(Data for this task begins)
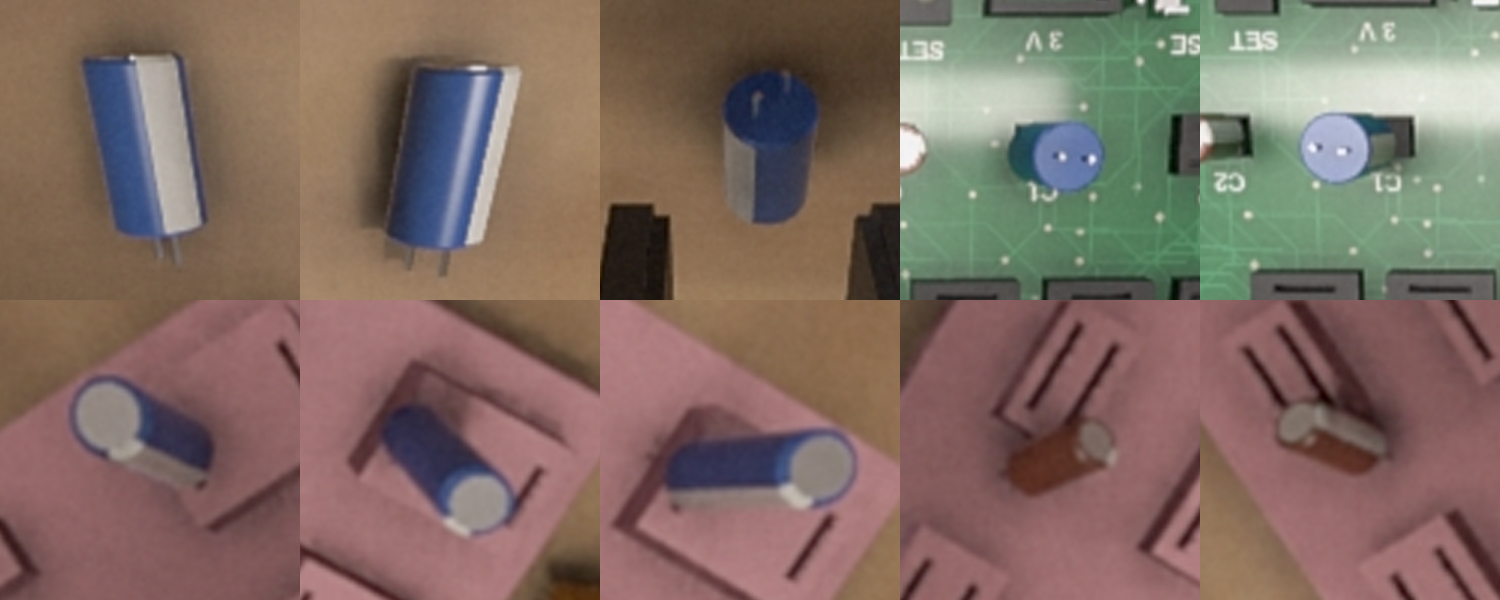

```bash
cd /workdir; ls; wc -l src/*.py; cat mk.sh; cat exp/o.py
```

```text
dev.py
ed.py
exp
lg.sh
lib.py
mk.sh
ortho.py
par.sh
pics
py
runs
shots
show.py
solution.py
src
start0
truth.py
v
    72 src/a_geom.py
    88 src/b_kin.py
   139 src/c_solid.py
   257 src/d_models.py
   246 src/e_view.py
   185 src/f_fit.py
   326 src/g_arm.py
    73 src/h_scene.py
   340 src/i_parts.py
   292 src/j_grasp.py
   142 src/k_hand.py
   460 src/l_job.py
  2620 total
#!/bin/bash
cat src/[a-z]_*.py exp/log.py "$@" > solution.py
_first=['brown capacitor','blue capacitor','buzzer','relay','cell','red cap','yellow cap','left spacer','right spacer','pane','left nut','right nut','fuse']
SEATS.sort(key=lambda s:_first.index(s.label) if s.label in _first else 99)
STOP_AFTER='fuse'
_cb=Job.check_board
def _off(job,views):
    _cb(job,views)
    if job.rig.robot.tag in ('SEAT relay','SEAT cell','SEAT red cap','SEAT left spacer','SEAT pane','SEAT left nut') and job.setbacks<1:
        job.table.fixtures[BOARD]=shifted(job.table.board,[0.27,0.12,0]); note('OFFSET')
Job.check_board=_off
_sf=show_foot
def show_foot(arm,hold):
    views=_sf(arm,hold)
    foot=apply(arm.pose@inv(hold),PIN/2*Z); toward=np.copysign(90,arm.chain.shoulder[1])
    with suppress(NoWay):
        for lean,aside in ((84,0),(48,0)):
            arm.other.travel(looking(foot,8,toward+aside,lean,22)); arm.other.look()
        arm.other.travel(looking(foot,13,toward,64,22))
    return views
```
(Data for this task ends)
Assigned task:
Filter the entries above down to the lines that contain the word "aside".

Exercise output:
        for lean,aside in ((84,0),(48,0)):
            arm.other.travel(looking(foot,8,toward+aside,lean,22)); arm.other.look()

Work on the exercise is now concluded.